1945年8月、広島・長崎に先立って空襲の被害を受けた新潟県長岡市。その復興と慰霊、伝承のため、長岡では毎年決まった日に花火が上がる。2011年、花という女学生猪俣南反戦をテーマにした演劇「まだ戦争には間に合う」を企画、花火の日に上演することとなった。同じ頃、九州から訪れた新聞記者の玲子松雪泰子も長岡の地を興味深く取材していた。

雑感

わたし、わかった気になってました。もう10作以上大林監督の映画を観てきて、その個性的な部分にすっかり耐性をつけた気でいました。全然でした。2010年代の大林監督、やばい……。

始まらない

大林作品は大きな「A MOVIE」の文字から「映画ですよ」と宣言して幕を開けるのが恒例ですが、今回は何やら開けても開けても幕があっていつまで経っても始まらないというシュールなオープニングから早速“掴み良し”です。冗談なのか真面目なのか、なげえな前口上!っていうところをまずお楽しみください。

オールデジタルのクセが強い

本作は大林監督にとって初のオールデジタル作品なのだそうですが、いやデジタルだからって普通そんなパキッとしないでしょ、ってくらい全編パッキパキの絵作りになっておりクセすごいです。デビュー作『HOUSE/ハウス(1977)』のクソコラ感をそのままデジタルにした感じ。ここまで回帰できちゃうことってある……???
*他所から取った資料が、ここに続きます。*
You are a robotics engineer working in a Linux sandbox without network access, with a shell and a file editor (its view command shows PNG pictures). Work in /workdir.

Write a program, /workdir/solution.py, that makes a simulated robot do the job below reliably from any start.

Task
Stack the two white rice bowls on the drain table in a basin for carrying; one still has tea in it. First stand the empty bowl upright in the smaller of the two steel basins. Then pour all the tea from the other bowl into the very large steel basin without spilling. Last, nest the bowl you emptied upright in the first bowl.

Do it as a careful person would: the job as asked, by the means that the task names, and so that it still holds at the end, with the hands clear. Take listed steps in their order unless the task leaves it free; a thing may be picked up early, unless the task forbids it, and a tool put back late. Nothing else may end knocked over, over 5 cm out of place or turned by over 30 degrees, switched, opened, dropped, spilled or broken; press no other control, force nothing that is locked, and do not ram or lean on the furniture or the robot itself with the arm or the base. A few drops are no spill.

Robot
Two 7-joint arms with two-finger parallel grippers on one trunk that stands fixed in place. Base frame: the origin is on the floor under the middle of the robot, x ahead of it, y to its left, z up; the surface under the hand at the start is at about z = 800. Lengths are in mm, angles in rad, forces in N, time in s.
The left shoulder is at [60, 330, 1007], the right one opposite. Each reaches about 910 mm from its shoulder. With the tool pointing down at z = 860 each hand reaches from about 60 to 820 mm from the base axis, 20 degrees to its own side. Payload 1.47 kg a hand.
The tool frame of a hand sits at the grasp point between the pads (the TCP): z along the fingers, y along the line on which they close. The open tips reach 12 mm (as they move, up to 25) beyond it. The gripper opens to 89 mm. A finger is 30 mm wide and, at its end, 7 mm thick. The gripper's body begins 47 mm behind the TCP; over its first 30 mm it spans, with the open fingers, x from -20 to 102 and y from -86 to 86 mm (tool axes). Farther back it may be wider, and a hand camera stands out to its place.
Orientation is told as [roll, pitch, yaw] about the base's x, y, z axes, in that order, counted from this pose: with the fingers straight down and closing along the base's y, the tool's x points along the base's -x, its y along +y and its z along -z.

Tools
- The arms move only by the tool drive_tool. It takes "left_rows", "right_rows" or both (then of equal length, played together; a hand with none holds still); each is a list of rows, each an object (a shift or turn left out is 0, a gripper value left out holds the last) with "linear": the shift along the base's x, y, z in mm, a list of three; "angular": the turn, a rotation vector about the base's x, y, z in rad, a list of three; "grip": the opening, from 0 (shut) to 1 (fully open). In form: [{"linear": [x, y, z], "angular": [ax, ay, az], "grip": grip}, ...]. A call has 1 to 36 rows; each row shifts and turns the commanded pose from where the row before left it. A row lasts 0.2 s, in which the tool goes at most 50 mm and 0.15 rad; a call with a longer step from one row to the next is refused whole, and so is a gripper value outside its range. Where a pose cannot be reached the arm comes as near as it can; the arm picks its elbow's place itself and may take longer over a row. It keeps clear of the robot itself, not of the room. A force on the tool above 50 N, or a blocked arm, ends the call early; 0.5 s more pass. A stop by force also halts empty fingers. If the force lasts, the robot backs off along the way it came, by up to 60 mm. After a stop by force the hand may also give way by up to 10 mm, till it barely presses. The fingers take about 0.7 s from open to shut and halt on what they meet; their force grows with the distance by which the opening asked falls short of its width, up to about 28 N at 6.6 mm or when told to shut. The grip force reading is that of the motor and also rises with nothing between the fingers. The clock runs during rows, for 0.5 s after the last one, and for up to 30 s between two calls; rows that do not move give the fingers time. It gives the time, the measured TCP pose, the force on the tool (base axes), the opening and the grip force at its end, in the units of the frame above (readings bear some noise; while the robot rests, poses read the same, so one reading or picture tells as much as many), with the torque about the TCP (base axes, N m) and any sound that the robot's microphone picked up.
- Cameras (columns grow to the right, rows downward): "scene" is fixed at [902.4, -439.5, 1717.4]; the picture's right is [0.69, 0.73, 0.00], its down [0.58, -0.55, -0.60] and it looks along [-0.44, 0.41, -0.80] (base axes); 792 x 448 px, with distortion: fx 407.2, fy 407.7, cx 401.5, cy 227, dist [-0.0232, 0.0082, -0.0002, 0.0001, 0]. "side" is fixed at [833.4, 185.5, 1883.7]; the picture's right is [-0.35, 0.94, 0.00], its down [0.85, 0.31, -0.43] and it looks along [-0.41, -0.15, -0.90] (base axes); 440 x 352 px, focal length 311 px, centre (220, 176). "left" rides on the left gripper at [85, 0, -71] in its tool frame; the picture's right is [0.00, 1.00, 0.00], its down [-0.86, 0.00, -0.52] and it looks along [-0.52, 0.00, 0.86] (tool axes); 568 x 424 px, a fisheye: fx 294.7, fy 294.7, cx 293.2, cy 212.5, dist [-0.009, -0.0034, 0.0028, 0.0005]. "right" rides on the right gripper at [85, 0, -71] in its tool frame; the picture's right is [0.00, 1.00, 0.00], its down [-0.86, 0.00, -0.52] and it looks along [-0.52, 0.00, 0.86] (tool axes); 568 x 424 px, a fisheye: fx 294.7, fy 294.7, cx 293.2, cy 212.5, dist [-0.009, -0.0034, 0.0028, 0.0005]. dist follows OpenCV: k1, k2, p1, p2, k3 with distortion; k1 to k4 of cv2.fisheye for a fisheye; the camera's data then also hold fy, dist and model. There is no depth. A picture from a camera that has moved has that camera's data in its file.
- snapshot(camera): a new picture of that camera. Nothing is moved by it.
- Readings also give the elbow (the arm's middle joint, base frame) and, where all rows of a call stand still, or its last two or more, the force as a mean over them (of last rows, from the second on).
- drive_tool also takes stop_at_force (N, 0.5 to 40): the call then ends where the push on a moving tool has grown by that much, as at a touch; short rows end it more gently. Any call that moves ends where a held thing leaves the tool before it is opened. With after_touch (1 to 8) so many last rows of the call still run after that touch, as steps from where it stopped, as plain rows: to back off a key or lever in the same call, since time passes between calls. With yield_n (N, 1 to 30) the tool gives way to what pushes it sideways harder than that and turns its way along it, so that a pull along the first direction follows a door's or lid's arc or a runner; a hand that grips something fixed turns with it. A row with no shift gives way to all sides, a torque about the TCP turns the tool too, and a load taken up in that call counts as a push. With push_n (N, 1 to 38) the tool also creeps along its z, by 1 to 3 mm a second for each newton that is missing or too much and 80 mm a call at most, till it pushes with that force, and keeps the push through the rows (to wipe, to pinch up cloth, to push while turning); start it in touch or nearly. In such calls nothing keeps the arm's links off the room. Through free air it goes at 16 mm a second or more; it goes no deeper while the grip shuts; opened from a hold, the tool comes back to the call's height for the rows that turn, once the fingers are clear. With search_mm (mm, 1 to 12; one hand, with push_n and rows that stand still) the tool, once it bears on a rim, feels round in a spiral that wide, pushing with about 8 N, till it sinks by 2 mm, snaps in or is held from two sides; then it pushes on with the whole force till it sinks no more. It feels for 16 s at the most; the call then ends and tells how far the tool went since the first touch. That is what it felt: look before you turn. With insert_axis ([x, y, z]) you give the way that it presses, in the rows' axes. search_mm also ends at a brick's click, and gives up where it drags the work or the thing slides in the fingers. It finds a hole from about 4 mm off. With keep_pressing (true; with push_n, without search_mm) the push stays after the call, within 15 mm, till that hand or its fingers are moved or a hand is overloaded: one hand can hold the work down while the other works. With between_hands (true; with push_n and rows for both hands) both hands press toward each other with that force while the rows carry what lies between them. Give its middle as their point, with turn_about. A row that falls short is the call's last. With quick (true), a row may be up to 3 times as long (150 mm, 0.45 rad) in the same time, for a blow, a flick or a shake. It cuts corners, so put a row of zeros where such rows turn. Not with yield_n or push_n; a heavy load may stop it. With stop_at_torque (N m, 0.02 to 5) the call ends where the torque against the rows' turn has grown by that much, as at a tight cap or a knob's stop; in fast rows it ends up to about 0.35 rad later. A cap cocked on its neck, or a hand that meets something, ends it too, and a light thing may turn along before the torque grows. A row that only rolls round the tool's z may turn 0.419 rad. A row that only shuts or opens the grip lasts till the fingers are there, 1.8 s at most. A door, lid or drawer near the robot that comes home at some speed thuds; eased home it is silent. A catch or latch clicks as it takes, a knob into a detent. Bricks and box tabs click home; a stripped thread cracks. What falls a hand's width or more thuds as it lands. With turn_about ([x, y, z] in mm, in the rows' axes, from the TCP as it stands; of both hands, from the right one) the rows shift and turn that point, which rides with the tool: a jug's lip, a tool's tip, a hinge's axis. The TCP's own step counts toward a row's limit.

これまでの作品はギョッとするような部分こそあれど映像自体は味わいが深かったり、主演女優の魅力を最大級に映し出していたりしたものですが、今回はそれもなかなか見いだせません。このテイストのままで果たして楽しめるだろうか……。不安を抱きながらの鑑賞でした。しかも160分。長いんだ。

お勉強映画?

序盤は主に「長岡空襲」について、松雪泰子さん演じる新聞記者や長岡のベテラン花火師さんなどを通じて知見を広げていく内容。広島・長崎の影に隠れてあまり知られることのないこの長岡空襲、当然わたしも全く知らず、純粋に勉強になりました。大林監督自身も知らなかった、とのことです。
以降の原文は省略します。